Ci si sarebbe aspettato di più dai
Golden Smog, il supergruppo della no depression generation nato alla fine degli anni ottanta per iniziativa di alcuni membri dei Jayhawks (Gary Louris e Marc Perlman), dei Soul Asylum (Dan Murphy), dei Run Westy Run (Kraig Johnson) che sotto mentite spoglie si divertivano a suonare classici dei loro idoli giovanili: gli Stones, gli Eagles, i Thin Lizzy e i Bad Company. Poi il gioco si è fatto più grande e i Golden Smog hanno cominciato a incidere dischi e ad arruolare compagni di ventura ma non hanno mai fatto il botto, sia a livello commerciale sia a livello artistico. Nel 1992 hanno inciso
On Golden Smog e nel 1996 quello che è considerato il miglior frutto della loro unione,
Down By The Old Mainstream, un intreccio di pop, rock e country con rimandi ai Byrds.

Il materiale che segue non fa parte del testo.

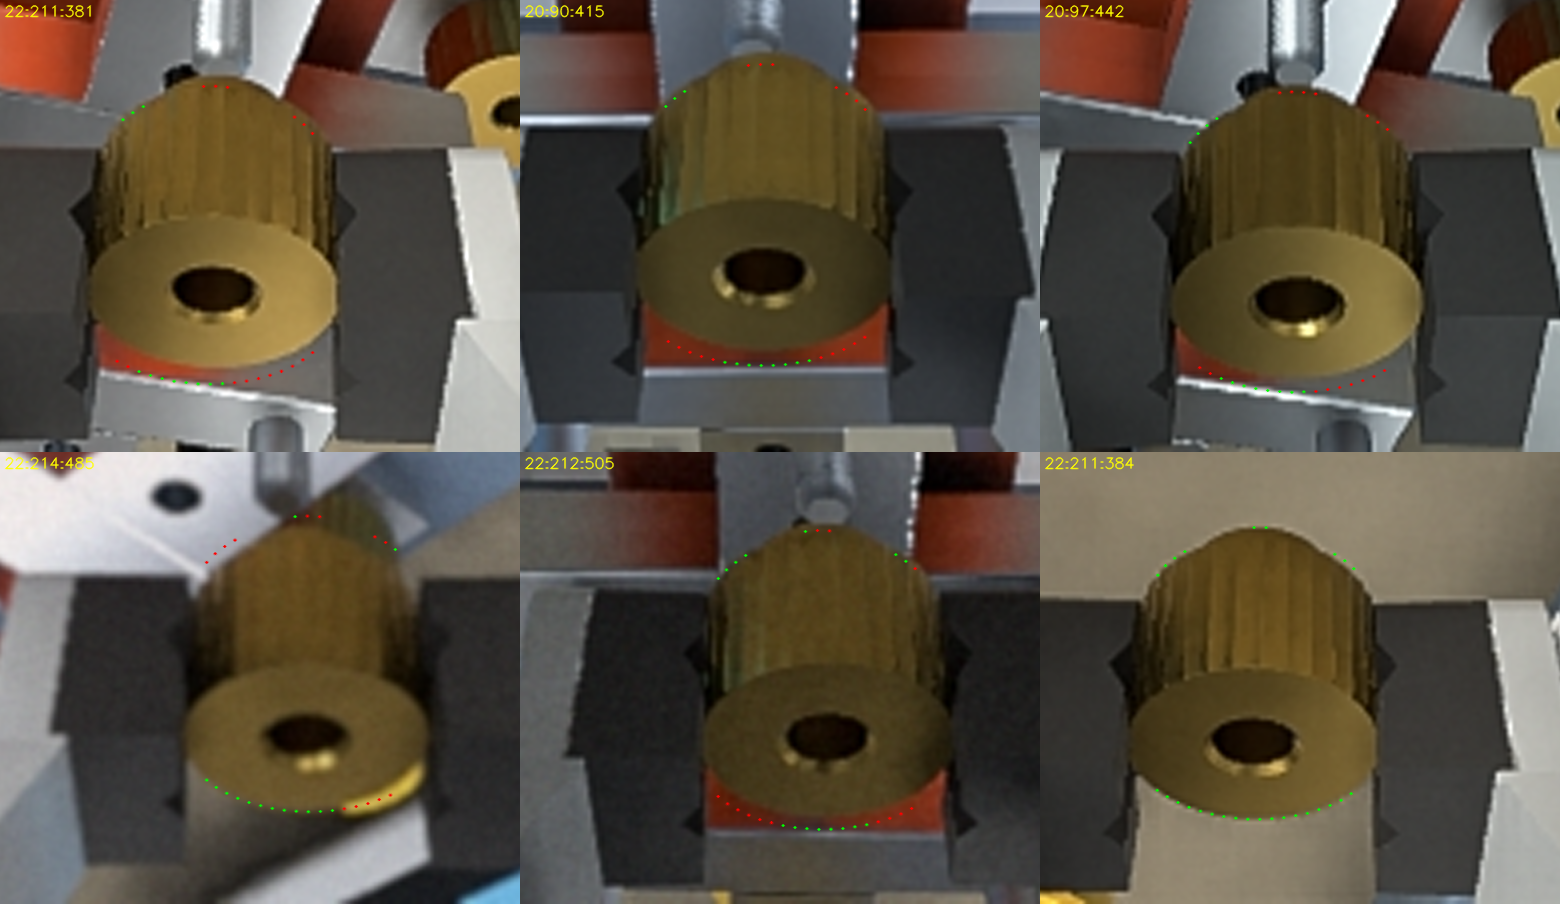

Ci sono state altre incisioni nella loro avventura artistica e nelle loro fila è passato anche Jeff Tweedy di Wilco e uno dei membri fondatori dei Big Star, Jody Stephens. Qualche mese fa è uscito un nuovo album
Another Fine Day ma è passato quasi in silenzio, ora arriva, col titolo che parafrasa il celebre disco di Dylan del 1974, un appendice di quel disco: un ep di otto canzoni che riassumono nel giro di venticinque minuti la gamma delle influenze musicali dei Golden Smog, Le cose rilevanti riguardano una bella e trascinante versione di
Starman del Bowie Stardust e due originali,
Can't Even Tie Your Own Shoes e
Look At You Now che portano a galla una sentita vocazione pop e glam del gruppo, un lato sempre presente nelle loro composizioni fin dagli inizi, giustificato dall'amore verso i Faces, David Bowie, i Mott The Hoople, il rock inglese in generale, i Big Star.
In questo ambito i
Golden Smog ci sanno fare e risultano credibili, senza scimmiottare un genere lo rinfrescano con una buona dose di modernità e gli danno una verve tutta loro. Meno arzilli paiono quando tentano di rifare le Violent Femmes con la scheggia di
Insecure o creano strane alchimie pop (
Scotch On Ice) partendo con Dylan e finendo con coretti e voci alla Beatles o addirittura tentano la carta della lounge music con un intermezzo strumentale (
Magician) al ritmo di samba.
Nella cover di
Tarpit dei Dinosaur Jr. riescono invece a ricreare il paesaggio lunatico e acustico del gruppo di J.Mascis, rispettandone l'andamento un po' stranito e sballato e dove fanno veramente bene è in
Without A Struggle che ha belle chitarre acustiche e slide (Dan Murphy e Kraig Johnson), voci giuste, un'armonica in sottofondo e quella dolente atmosfera bluesy che ricorda gli Stones influenzati da Gram Parsons, No Expectations per intenderci. Un aspetto che i Golden Smog dovrebbero esplorare più a fondo.